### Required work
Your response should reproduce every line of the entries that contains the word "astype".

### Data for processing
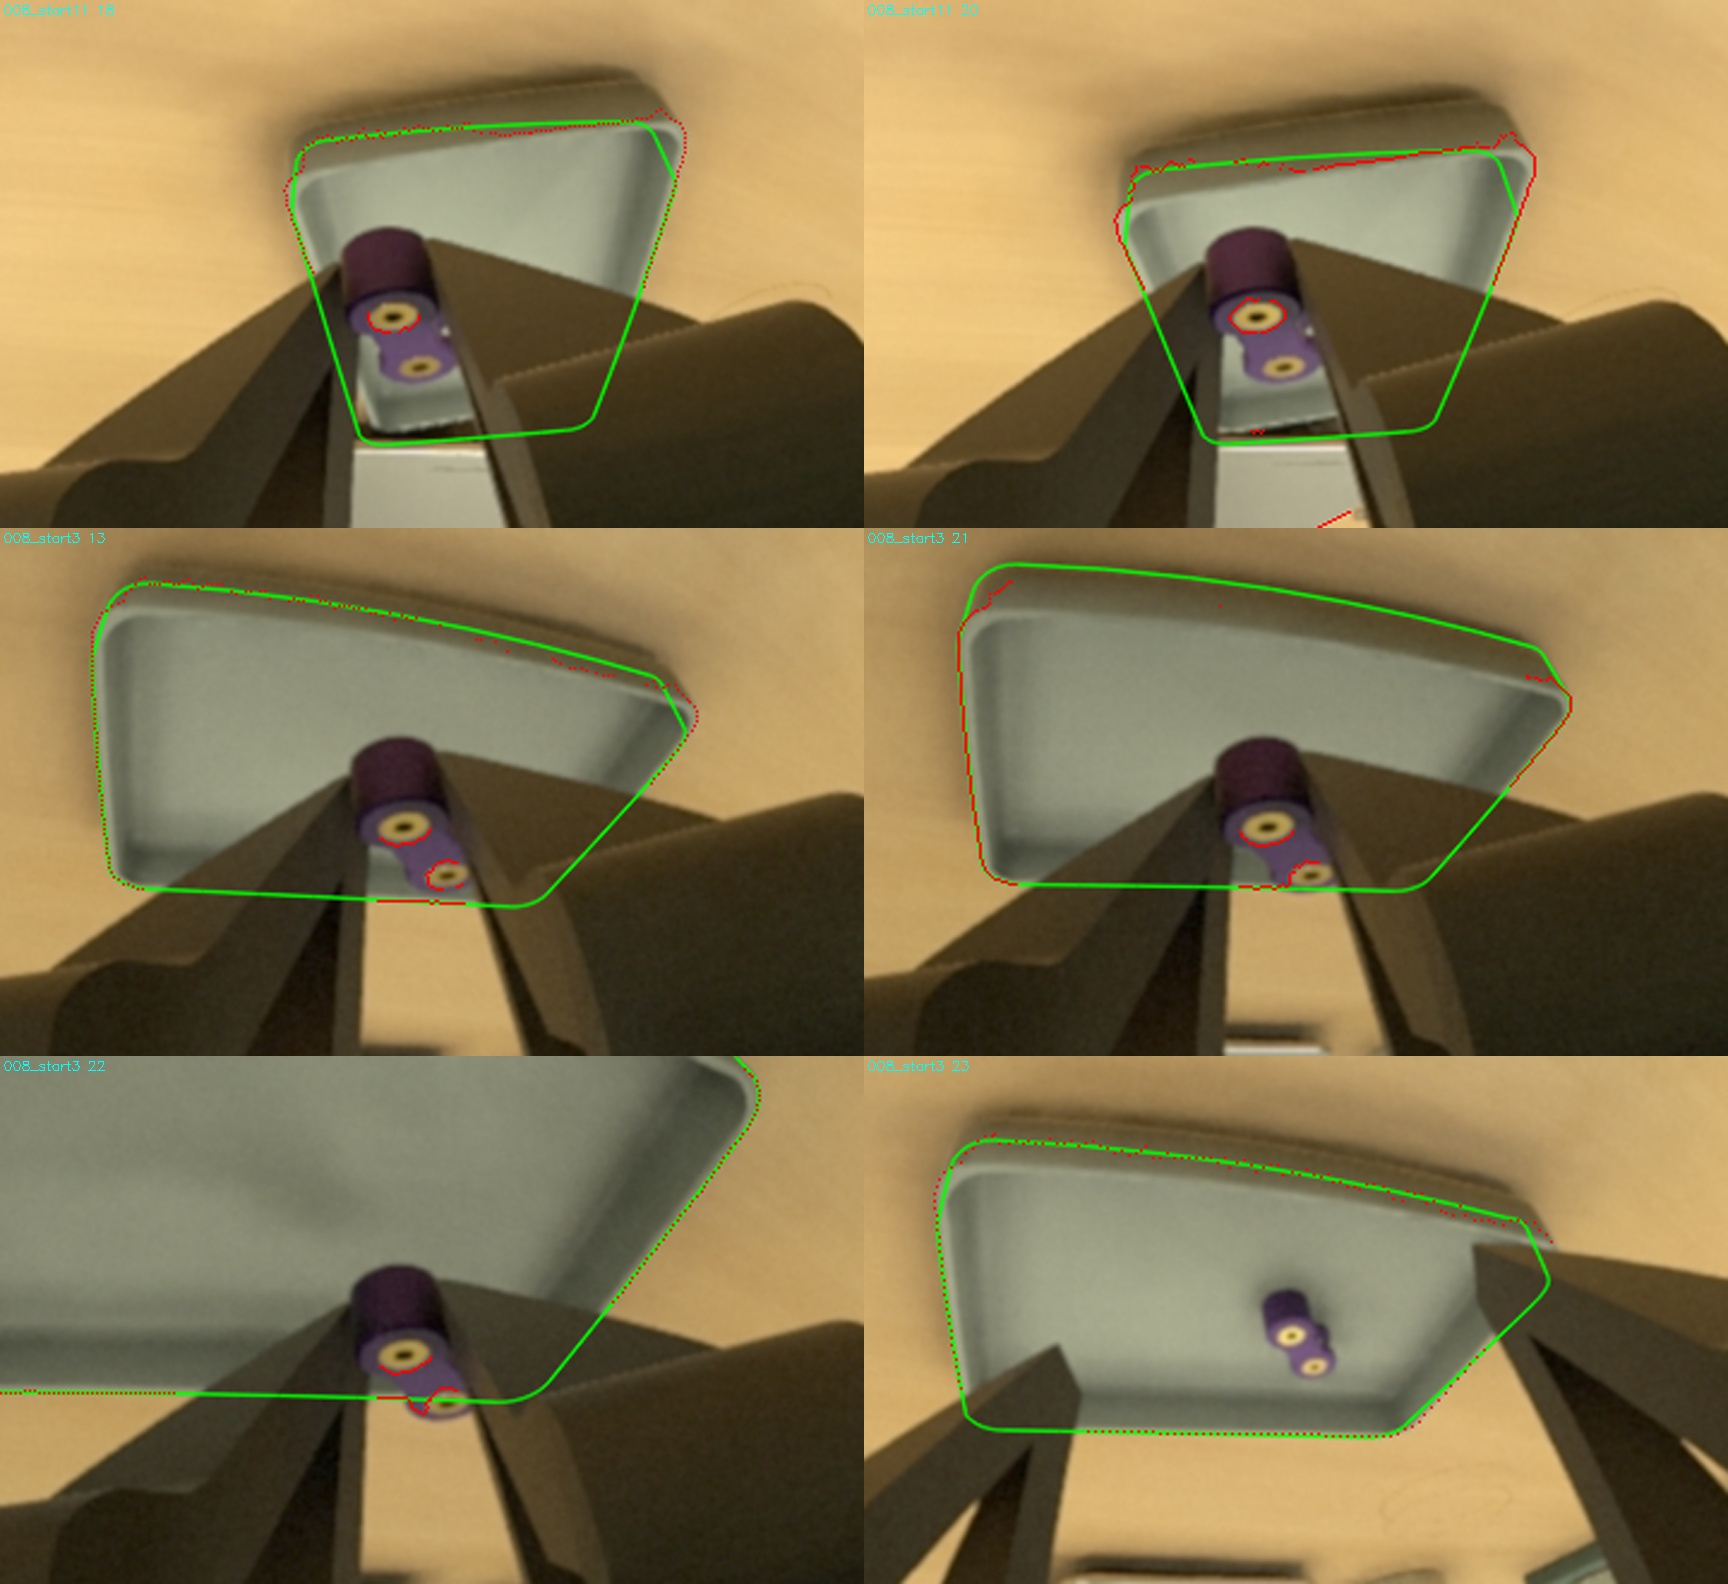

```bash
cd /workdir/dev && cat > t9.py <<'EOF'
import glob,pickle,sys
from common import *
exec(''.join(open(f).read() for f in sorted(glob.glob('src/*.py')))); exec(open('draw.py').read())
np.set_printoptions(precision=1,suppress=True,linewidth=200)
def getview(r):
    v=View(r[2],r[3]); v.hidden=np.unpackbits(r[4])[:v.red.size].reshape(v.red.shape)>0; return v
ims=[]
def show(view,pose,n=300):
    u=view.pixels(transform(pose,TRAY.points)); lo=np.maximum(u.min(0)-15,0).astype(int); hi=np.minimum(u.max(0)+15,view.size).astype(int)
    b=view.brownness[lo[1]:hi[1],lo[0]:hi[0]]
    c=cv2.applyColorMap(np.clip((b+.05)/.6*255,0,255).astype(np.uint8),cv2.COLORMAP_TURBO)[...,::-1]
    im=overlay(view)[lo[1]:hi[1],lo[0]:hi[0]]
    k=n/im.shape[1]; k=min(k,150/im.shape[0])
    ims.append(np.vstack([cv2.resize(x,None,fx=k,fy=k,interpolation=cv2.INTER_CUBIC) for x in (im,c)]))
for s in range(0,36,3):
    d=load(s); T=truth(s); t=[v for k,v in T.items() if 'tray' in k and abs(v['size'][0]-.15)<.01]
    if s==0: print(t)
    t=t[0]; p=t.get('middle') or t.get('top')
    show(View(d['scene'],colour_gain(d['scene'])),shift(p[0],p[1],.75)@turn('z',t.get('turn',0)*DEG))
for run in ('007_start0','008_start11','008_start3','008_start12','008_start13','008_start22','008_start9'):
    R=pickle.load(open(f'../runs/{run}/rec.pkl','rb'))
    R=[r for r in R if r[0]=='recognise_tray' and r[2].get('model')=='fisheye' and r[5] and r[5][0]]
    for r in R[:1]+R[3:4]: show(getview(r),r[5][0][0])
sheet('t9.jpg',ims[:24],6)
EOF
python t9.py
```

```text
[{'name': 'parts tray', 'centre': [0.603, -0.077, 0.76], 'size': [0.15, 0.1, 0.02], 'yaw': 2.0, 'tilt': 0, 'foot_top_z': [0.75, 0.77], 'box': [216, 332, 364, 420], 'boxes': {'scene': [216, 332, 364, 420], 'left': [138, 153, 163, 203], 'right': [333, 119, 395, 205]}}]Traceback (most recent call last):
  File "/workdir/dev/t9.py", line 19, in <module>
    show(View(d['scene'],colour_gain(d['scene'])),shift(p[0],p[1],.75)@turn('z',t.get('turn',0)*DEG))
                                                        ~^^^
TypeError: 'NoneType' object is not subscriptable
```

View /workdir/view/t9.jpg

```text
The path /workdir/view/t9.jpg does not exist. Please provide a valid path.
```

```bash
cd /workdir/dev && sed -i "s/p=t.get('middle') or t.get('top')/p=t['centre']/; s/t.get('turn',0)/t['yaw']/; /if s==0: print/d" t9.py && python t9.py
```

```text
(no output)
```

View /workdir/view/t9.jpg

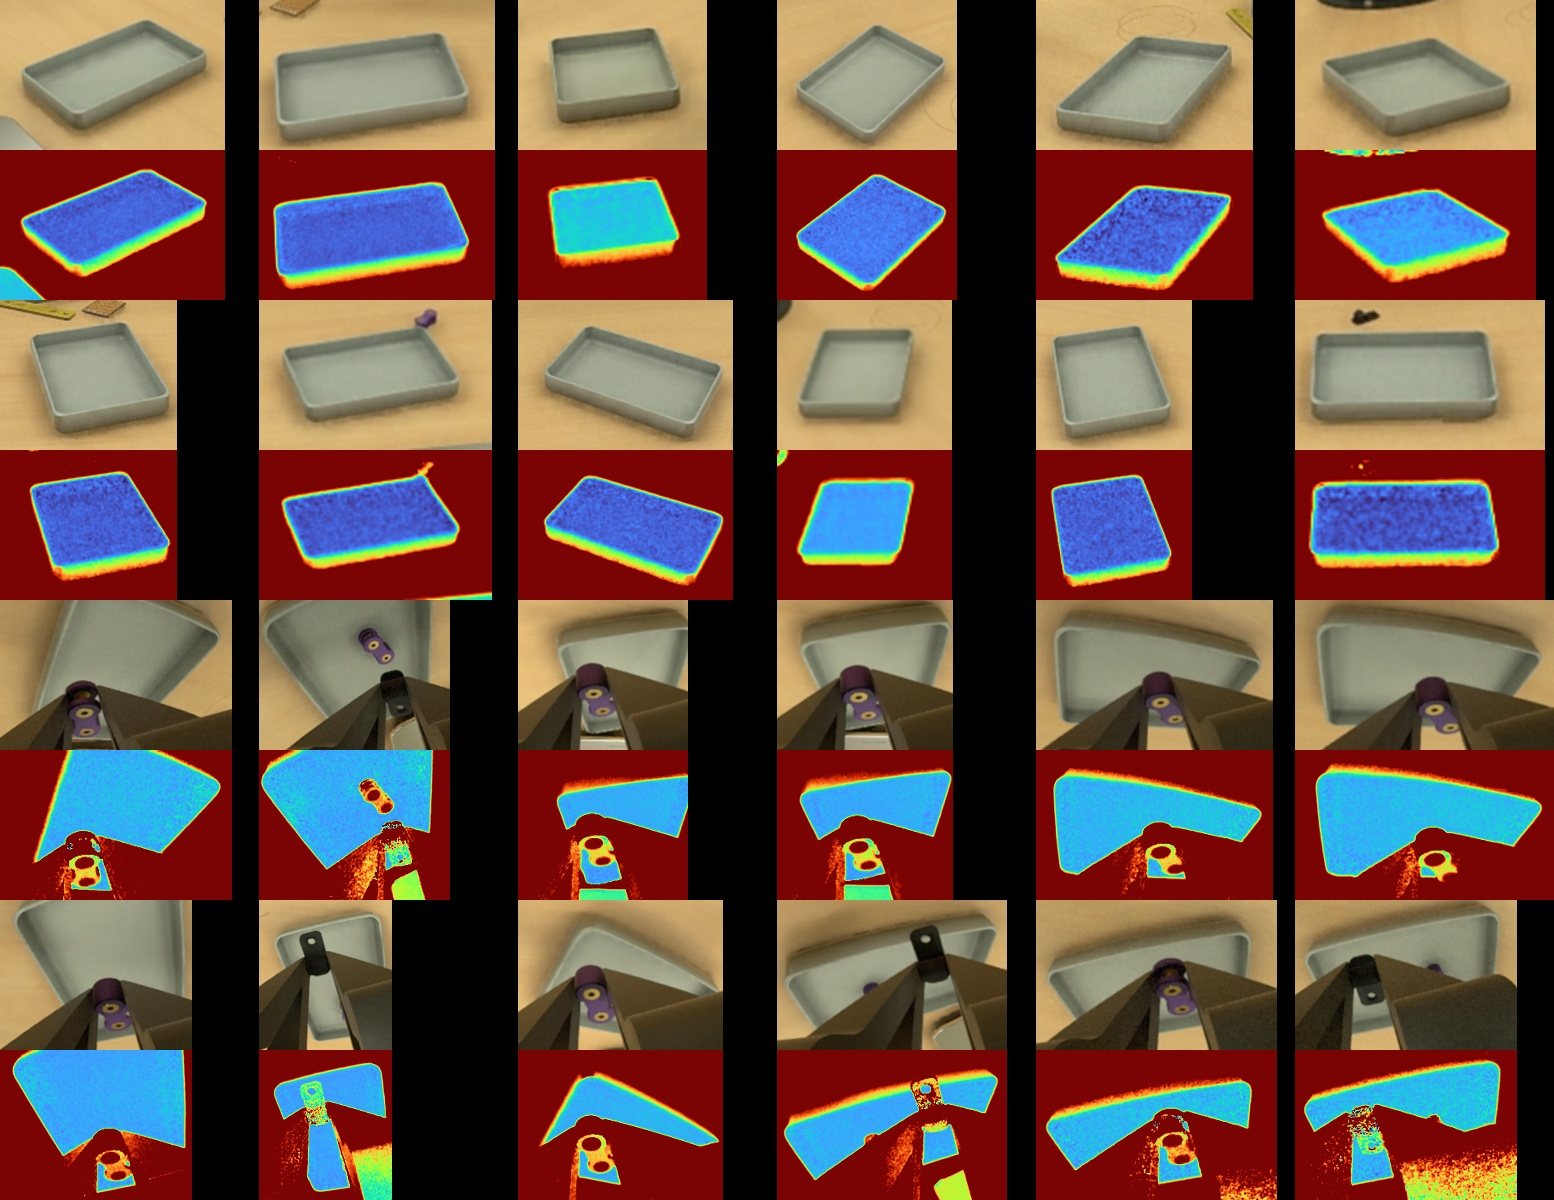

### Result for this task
    u=view.pixels(transform(pose,TRAY.points)); lo=np.maximum(u.min(0)-15,0).astype(int); hi=np.minimum(u.max(0)+15,view.size).astype(int)
    c=cv2.applyColorMap(np.clip((b+.05)/.6*255,0,255).astype(np.uint8),cv2.COLORMAP_TURBO)[...,::-1]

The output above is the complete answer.